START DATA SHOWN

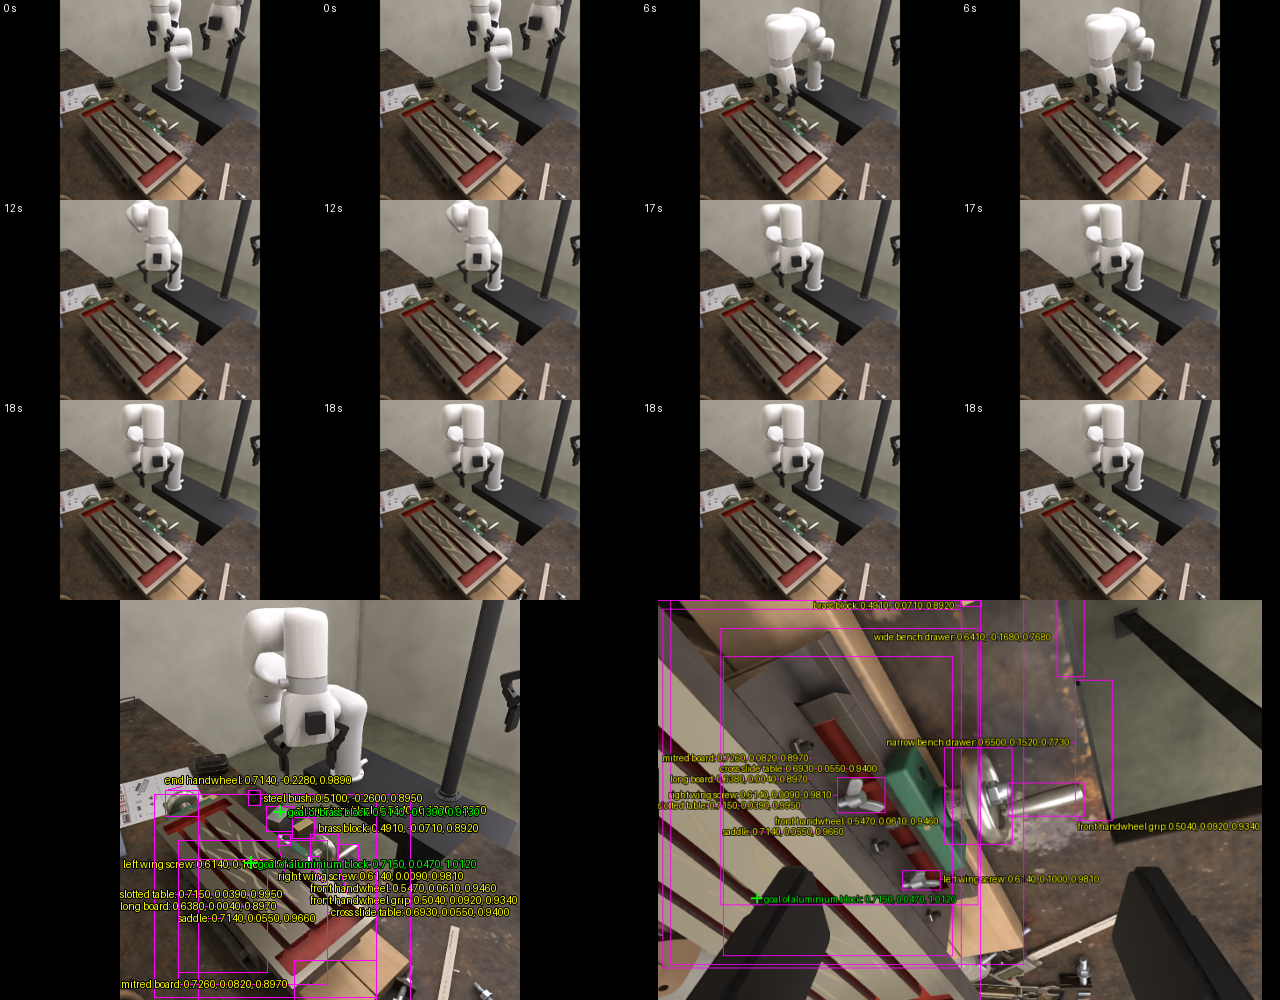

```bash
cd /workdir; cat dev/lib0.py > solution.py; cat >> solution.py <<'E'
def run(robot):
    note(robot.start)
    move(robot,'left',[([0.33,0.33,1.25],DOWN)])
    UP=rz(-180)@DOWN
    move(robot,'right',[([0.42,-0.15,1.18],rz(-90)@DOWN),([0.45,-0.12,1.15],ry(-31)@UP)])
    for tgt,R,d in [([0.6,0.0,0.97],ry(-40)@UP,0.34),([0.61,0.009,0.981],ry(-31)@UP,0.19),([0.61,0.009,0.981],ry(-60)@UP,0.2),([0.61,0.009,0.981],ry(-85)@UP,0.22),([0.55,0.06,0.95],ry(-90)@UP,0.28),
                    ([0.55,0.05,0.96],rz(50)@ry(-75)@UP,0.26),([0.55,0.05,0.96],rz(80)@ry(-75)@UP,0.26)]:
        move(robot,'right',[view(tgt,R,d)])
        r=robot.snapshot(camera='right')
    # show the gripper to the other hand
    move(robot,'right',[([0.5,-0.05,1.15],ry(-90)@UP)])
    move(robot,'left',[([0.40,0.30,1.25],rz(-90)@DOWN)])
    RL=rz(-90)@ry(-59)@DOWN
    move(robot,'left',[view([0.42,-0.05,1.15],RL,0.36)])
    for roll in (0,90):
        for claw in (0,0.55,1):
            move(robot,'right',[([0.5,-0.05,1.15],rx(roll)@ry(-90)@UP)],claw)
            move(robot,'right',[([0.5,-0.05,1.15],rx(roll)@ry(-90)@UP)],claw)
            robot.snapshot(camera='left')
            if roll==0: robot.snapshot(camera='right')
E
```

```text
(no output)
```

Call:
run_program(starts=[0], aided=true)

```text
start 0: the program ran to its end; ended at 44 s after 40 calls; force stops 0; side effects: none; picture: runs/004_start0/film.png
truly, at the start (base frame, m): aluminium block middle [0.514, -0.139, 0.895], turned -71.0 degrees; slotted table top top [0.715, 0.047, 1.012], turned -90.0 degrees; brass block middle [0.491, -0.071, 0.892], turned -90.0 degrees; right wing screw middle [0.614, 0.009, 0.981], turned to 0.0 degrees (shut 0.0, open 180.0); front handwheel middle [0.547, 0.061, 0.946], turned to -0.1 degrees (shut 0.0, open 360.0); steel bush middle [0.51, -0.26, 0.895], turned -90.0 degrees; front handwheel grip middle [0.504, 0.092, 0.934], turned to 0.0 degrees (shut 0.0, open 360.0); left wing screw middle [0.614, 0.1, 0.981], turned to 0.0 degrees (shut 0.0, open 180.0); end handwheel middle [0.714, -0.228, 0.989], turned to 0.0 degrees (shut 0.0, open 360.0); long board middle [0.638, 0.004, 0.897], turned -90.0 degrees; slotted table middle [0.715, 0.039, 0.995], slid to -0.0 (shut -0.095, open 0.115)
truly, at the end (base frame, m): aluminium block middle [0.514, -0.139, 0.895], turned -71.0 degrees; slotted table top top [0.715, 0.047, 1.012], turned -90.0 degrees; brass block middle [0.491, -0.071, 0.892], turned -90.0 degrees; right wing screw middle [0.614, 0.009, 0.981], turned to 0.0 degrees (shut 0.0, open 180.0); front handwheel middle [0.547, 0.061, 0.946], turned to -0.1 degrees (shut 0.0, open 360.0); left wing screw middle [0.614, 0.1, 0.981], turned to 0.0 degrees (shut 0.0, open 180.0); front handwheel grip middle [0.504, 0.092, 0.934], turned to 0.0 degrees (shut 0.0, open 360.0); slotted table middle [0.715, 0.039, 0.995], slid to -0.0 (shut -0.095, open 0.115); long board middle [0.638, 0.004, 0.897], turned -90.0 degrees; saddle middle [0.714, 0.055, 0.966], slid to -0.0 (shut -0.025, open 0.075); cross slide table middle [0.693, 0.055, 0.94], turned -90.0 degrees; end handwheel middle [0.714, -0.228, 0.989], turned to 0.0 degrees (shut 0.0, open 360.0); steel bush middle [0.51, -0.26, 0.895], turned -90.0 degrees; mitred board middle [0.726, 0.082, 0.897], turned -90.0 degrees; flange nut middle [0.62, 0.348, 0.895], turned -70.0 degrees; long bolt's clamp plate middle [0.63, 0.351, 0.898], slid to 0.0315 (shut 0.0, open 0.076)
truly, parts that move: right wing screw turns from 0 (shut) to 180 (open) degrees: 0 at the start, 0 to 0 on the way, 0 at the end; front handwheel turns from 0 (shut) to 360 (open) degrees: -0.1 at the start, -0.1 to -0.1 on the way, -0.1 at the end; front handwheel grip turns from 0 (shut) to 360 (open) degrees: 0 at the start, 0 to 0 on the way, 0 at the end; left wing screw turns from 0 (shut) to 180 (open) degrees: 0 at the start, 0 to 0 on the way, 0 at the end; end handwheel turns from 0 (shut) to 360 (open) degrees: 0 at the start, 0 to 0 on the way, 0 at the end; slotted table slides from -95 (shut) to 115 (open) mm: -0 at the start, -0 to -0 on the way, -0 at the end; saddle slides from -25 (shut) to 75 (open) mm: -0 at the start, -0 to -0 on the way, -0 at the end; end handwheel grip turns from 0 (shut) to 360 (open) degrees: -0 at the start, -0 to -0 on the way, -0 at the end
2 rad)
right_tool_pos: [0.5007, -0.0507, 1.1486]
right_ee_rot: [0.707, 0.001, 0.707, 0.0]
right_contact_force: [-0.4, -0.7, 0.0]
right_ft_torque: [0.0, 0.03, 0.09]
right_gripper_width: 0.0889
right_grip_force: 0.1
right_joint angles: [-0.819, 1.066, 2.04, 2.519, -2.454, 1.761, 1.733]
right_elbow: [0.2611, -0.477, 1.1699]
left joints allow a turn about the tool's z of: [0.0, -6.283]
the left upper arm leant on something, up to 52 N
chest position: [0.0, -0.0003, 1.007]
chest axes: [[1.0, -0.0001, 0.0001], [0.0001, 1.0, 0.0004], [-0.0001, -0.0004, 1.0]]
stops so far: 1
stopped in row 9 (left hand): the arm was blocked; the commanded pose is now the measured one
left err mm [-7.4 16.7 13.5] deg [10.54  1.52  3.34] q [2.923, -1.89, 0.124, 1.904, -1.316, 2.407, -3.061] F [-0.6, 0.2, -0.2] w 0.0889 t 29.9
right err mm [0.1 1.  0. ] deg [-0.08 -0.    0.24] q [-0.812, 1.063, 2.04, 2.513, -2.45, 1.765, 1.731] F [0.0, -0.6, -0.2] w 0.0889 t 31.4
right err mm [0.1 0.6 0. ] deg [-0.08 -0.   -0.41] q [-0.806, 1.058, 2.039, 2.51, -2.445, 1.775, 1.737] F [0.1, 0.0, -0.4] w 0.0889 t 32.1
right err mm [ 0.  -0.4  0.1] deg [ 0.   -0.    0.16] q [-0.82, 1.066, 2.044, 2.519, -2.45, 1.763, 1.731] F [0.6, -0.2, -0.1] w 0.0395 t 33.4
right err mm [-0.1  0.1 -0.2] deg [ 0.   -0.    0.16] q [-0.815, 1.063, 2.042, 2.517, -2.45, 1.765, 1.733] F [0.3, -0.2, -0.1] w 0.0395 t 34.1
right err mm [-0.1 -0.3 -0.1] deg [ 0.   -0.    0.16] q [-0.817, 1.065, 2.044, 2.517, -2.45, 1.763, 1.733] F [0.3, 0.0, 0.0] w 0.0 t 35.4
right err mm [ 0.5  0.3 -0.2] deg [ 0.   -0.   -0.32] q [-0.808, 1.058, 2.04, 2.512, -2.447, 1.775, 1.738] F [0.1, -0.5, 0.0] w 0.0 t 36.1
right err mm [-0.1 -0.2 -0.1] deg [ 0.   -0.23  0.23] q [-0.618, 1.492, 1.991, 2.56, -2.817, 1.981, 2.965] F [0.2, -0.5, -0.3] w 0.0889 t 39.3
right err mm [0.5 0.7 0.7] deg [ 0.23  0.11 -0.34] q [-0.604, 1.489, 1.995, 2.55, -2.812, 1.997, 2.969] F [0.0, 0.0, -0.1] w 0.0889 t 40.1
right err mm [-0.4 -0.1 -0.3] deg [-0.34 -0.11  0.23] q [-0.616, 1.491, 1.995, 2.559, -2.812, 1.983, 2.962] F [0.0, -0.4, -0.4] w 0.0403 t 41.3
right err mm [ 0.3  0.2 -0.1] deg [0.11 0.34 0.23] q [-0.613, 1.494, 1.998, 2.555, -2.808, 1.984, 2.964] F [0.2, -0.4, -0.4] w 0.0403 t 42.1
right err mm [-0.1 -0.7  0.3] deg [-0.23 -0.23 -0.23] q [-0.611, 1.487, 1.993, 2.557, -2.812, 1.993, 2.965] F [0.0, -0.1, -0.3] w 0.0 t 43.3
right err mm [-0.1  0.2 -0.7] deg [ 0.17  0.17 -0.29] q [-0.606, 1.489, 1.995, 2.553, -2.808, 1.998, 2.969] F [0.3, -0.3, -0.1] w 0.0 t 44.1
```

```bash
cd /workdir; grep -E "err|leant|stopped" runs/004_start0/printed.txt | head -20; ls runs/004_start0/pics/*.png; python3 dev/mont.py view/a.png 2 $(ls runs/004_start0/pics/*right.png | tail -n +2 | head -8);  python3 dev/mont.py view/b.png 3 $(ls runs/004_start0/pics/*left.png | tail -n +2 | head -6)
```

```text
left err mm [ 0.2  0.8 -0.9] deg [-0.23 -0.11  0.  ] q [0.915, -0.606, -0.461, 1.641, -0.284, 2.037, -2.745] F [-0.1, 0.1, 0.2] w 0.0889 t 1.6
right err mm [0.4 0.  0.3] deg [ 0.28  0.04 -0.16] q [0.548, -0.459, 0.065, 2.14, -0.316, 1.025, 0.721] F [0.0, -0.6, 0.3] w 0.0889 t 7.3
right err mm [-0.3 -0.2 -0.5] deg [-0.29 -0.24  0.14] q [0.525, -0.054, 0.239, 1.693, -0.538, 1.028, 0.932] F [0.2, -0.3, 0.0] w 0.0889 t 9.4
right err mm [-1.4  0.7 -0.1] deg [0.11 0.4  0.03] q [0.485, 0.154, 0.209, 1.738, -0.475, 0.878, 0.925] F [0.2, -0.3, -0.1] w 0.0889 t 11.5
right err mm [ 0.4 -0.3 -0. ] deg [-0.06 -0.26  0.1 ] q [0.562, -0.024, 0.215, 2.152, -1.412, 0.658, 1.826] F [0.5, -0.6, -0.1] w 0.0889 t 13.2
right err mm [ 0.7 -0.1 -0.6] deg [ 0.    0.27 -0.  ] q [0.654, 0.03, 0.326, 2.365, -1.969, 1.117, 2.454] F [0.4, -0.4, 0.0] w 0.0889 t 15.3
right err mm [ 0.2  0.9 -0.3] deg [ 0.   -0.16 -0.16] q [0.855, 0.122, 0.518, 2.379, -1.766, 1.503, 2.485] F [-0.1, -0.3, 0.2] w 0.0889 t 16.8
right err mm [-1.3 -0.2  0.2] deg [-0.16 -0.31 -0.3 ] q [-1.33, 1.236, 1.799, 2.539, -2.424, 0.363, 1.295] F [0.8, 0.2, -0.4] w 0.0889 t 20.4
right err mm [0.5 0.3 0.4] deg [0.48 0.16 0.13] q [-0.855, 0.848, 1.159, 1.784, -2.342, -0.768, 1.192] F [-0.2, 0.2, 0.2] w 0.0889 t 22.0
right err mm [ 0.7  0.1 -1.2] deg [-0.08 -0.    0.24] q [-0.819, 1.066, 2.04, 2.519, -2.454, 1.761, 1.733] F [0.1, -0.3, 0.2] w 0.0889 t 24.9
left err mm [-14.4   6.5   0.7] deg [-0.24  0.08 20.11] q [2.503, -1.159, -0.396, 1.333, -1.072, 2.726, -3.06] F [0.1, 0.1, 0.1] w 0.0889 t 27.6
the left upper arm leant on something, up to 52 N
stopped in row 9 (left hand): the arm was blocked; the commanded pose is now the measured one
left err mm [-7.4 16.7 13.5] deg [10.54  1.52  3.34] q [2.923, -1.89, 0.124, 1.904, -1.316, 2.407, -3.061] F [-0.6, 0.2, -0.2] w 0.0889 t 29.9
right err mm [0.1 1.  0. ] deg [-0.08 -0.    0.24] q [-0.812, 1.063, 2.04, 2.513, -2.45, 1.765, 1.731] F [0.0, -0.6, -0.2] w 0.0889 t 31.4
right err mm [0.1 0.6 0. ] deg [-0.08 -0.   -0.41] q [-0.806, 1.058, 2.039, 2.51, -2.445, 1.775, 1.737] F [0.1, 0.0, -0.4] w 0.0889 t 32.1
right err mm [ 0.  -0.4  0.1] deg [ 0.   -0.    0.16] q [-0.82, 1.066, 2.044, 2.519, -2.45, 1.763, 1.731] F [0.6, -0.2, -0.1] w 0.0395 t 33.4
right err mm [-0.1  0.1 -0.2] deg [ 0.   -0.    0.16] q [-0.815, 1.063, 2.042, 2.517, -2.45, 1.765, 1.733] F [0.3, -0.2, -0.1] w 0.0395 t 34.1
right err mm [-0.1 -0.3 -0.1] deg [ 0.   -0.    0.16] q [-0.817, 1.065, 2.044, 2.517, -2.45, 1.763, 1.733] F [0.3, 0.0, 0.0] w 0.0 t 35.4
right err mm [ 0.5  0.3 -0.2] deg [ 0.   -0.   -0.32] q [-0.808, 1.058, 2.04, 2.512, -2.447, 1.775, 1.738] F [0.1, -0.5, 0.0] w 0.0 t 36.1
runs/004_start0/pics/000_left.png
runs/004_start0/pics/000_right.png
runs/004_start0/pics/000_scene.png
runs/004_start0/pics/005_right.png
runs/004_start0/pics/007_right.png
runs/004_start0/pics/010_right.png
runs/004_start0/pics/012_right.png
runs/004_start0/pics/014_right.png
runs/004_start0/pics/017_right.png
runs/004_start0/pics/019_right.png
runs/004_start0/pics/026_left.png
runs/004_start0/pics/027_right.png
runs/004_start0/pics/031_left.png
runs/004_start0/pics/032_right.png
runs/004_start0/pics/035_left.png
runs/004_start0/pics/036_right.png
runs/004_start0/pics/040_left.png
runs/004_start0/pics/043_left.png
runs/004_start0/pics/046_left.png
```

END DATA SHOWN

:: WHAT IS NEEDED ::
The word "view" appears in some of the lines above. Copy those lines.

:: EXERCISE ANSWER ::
        move(robot,'right',[view(tgt,R,d)])
    move(robot,'left',[view([0.42,-0.05,1.15],RL,0.36)])
cd /workdir; grep -E "err|leant|stopped" runs/004_start0/printed.txt | head -20; ls runs/004_start0/pics/*.png; python3 dev/mont.py view/a.png 2 $(ls runs/004_start0/pics/*right.png | tail -n +2 | head -8);  python3 dev/mont.py view/b.png 3 $(ls runs/004_start0/pics/*left.png | tail -n +2 | head -6)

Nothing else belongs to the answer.